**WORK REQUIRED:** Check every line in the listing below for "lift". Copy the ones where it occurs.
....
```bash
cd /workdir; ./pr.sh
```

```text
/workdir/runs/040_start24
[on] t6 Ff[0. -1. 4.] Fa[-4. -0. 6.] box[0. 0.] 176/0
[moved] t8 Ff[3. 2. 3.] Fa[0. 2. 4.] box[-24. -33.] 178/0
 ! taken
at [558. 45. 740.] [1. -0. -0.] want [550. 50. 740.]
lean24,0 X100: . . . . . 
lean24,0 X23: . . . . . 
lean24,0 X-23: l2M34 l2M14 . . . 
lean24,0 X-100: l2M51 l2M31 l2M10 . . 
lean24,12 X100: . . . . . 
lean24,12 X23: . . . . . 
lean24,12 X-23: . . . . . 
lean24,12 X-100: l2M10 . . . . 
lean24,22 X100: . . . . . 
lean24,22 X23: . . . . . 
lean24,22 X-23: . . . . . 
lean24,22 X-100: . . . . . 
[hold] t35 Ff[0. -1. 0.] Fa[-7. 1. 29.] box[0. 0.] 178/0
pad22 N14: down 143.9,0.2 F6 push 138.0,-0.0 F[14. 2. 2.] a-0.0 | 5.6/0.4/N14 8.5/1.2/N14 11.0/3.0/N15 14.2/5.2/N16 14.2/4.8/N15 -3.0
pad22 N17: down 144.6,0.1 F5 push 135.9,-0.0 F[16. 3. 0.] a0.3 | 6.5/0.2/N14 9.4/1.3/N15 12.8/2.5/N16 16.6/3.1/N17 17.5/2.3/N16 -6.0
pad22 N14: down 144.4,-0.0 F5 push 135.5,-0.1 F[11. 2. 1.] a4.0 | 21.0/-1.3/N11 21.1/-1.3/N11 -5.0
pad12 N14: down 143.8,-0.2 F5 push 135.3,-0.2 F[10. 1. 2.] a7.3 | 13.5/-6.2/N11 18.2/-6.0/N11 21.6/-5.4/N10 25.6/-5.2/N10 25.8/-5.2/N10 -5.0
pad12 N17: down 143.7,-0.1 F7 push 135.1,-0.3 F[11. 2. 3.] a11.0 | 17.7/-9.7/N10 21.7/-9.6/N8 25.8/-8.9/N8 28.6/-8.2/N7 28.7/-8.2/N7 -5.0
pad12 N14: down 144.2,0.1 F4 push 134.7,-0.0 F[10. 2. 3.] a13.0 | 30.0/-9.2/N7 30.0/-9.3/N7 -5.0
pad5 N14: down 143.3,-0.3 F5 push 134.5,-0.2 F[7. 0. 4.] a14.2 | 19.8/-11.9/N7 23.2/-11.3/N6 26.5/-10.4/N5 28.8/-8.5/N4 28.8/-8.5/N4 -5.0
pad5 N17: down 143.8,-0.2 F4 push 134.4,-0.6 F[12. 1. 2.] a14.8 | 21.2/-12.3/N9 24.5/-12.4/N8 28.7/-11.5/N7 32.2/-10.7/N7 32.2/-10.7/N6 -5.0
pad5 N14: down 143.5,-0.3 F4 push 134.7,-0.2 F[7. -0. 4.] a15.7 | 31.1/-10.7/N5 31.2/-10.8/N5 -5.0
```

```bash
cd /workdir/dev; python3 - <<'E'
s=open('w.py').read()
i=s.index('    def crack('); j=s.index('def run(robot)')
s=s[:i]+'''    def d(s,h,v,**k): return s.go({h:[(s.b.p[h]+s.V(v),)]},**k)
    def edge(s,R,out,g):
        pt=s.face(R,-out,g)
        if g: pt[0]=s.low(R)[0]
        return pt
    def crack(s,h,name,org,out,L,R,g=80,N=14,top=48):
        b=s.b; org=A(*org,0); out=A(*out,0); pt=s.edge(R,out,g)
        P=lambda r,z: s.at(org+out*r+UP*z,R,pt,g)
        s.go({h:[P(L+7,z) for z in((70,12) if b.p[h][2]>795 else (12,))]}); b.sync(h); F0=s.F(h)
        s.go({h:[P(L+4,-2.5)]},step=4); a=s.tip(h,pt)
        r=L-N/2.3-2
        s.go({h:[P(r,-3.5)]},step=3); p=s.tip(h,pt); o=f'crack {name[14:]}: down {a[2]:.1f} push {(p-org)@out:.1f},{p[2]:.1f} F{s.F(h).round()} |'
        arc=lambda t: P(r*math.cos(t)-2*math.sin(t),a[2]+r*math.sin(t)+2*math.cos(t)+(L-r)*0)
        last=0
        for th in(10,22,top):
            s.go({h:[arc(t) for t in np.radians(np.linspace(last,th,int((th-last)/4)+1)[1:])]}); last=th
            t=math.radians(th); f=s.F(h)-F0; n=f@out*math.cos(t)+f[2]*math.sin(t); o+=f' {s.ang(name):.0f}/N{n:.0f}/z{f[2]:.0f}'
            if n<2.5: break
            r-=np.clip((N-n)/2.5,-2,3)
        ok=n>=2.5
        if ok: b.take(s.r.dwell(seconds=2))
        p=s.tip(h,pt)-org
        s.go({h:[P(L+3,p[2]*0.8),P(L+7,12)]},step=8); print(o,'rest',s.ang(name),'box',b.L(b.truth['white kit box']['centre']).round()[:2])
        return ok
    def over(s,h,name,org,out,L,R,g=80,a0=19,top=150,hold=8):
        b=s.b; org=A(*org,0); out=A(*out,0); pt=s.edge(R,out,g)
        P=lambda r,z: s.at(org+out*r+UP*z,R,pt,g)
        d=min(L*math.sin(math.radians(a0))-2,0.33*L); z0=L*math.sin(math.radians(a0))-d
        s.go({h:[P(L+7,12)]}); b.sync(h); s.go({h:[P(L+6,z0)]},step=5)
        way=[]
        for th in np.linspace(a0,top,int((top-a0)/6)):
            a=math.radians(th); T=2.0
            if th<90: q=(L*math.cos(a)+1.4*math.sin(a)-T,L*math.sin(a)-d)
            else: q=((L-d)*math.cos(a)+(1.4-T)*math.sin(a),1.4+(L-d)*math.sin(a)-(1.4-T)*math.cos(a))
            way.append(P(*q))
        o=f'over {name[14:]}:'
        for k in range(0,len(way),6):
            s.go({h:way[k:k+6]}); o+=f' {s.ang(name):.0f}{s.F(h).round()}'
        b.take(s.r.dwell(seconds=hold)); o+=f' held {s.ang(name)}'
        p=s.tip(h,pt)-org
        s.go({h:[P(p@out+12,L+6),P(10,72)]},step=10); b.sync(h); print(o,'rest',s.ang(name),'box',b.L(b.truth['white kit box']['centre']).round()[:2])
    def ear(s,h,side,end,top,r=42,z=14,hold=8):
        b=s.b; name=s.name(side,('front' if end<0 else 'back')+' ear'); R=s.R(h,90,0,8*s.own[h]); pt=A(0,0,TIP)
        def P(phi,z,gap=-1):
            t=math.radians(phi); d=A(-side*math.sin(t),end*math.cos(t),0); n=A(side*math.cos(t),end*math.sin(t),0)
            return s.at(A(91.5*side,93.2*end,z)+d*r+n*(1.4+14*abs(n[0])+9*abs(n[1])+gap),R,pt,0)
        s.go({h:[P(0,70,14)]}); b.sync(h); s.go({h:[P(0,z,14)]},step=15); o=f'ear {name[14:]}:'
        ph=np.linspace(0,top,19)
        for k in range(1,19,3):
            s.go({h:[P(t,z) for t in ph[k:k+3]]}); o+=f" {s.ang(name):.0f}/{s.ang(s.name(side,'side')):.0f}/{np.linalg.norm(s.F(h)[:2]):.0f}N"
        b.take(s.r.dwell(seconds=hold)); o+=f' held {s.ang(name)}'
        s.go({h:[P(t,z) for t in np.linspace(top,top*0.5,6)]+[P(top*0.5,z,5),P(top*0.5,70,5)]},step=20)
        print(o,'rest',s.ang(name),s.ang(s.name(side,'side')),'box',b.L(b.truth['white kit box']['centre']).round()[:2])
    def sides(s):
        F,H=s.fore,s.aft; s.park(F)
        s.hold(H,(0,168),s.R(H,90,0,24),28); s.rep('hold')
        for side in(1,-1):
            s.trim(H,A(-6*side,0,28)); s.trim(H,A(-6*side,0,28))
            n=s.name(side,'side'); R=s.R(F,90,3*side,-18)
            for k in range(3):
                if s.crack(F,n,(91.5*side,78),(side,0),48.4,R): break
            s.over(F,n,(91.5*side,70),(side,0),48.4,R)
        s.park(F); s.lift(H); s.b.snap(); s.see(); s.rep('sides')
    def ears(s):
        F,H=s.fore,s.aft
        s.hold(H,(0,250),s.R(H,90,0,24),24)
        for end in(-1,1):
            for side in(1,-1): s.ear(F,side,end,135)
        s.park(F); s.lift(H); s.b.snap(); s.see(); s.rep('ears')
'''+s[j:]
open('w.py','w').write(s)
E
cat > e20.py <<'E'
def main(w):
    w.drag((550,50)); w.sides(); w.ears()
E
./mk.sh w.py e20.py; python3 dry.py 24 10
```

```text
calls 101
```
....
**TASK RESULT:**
        s.park(F); s.lift(H); s.b.snap(); s.see(); s.rep('sides')
        s.park(F); s.lift(H); s.b.snap(); s.see(); s.rep('ears')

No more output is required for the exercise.